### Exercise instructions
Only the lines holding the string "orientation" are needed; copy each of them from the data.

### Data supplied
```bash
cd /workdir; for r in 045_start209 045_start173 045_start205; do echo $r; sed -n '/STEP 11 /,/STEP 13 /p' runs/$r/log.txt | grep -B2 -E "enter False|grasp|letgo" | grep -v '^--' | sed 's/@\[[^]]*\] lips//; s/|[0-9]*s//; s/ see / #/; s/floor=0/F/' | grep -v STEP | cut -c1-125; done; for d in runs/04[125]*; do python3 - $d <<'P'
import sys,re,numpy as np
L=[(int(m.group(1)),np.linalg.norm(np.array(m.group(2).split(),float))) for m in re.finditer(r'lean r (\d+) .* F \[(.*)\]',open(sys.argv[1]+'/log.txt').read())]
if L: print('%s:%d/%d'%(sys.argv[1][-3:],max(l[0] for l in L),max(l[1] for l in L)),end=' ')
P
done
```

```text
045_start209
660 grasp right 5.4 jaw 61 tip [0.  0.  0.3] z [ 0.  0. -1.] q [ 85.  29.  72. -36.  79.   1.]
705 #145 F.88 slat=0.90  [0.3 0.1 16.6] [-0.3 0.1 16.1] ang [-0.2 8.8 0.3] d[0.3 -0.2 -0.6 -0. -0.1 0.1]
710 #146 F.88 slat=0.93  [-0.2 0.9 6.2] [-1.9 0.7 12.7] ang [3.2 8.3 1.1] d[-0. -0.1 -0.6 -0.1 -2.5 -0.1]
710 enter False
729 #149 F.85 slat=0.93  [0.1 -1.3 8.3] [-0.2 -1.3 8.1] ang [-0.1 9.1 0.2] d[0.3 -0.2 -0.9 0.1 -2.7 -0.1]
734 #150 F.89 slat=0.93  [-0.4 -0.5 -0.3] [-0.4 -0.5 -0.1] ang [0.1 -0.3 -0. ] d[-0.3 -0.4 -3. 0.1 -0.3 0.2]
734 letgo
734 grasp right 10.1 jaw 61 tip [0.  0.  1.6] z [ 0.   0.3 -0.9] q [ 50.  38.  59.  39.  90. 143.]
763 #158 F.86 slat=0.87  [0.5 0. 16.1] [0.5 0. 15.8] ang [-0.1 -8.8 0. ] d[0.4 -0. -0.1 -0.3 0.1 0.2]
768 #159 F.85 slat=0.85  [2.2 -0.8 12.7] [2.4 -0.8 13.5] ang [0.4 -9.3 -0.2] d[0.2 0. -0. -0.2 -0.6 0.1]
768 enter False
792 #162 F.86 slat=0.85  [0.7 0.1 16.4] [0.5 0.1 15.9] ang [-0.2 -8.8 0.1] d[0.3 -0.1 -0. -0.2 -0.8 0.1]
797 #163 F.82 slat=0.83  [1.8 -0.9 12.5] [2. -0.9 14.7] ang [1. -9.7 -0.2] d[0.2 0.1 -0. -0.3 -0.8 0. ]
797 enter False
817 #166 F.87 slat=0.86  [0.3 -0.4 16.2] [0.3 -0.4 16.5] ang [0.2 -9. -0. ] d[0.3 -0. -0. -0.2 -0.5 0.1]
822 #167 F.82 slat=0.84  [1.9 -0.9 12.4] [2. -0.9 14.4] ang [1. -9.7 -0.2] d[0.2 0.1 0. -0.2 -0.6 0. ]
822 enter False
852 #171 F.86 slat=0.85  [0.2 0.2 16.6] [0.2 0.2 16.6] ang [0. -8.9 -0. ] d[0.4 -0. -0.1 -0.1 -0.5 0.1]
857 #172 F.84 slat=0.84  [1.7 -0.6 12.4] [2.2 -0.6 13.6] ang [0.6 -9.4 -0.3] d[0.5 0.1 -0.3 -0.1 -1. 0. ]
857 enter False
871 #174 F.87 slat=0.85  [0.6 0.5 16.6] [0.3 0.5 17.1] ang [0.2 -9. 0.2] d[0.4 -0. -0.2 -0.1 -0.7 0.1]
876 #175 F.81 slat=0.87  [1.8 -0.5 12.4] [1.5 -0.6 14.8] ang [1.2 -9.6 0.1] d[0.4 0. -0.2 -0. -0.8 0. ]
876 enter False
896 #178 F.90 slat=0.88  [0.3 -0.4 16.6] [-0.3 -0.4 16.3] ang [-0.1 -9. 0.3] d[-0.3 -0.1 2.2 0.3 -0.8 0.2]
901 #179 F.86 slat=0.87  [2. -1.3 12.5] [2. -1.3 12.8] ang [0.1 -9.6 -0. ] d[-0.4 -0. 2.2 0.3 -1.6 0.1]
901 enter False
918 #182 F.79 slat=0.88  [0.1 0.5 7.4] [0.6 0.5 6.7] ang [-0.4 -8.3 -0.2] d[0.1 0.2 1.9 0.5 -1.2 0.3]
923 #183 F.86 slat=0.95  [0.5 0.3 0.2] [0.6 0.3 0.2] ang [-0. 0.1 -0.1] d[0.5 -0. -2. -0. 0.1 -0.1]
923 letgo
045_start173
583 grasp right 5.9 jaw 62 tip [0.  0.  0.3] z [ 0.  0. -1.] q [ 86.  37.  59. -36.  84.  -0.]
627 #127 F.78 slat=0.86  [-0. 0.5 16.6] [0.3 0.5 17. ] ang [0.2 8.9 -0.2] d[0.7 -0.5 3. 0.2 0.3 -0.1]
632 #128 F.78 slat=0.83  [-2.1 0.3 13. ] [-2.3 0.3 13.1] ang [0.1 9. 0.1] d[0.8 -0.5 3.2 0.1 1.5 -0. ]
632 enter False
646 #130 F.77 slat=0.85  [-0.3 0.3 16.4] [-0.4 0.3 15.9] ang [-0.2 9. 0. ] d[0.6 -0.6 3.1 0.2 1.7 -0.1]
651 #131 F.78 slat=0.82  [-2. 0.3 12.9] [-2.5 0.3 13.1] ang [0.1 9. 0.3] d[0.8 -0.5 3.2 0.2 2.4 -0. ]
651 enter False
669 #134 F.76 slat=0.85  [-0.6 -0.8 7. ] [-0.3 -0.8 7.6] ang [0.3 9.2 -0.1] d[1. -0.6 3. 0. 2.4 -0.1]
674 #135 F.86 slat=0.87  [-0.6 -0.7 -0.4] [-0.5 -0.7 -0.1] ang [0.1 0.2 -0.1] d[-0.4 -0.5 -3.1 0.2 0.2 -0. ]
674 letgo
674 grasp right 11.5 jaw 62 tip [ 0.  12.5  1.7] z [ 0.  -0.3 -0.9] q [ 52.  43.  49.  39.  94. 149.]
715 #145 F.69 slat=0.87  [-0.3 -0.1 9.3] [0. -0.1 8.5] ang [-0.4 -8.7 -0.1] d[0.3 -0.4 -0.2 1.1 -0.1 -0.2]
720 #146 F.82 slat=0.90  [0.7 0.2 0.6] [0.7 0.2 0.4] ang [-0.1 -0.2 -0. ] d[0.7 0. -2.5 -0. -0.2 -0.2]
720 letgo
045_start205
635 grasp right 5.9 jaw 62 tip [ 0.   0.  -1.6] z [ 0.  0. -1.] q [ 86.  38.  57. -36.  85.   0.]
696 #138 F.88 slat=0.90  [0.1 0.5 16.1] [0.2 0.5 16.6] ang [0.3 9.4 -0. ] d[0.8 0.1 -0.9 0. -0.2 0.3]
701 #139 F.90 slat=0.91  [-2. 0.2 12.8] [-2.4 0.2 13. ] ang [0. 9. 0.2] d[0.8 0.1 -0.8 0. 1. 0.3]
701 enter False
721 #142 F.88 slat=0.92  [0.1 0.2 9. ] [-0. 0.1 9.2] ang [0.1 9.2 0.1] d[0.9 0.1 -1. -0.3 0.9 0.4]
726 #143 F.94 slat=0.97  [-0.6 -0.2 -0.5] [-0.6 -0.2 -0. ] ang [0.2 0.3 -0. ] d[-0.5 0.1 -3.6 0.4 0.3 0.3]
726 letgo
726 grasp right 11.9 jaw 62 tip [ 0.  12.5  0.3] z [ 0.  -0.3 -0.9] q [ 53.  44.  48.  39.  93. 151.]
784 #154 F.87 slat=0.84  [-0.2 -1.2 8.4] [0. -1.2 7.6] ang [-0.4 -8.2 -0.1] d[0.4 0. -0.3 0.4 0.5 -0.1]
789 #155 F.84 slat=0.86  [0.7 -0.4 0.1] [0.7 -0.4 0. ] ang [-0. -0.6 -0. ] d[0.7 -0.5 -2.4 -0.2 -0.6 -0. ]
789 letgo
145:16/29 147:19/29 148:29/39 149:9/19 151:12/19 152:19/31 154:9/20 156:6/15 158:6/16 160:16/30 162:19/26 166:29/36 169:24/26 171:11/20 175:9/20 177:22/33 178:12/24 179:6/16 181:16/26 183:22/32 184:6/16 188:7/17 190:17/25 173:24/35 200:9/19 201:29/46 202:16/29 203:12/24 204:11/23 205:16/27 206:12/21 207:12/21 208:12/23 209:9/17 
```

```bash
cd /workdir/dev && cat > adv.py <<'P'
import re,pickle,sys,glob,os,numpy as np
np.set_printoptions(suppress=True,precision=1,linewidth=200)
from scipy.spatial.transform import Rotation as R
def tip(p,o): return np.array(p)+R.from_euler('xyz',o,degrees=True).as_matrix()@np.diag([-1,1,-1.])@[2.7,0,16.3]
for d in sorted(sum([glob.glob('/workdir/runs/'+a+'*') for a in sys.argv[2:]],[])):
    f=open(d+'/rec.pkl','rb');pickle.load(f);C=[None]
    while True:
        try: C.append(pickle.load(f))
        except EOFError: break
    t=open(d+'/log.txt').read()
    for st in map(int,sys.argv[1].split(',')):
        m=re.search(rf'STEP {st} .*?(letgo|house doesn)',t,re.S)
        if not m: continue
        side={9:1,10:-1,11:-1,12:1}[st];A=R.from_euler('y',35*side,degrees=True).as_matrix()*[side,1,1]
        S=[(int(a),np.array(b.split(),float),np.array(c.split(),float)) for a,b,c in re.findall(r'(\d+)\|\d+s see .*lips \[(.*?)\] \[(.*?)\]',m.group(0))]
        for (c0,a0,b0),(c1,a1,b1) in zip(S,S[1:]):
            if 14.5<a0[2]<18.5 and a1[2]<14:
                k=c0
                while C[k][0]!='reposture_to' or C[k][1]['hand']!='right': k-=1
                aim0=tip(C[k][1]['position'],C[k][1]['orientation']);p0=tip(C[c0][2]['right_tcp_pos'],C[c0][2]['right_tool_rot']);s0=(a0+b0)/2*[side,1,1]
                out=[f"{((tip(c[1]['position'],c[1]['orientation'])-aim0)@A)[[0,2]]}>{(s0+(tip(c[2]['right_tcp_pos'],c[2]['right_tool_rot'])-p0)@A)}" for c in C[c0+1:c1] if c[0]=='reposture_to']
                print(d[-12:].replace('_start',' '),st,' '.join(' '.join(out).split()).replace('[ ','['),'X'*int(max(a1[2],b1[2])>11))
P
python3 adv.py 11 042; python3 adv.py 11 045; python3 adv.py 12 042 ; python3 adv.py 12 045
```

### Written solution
                aim0=tip(C[k][1]['position'],C[k][1]['orientation']);p0=tip(C[c0][2]['right_tcp_pos'],C[c0][2]['right_tool_rot']);s0=(a0+b0)/2*[side,1,1]
                out=[f"{((tip(c[1]['position'],c[1]['orientation'])-aim0)@A)[[0,2]]}>{(s0+(tip(c[2]['right_tcp_pos'],c[2]['right_tool_rot'])-p0)@A)}" for c in C[c0+1:c1] if c[0]=='reposture_to']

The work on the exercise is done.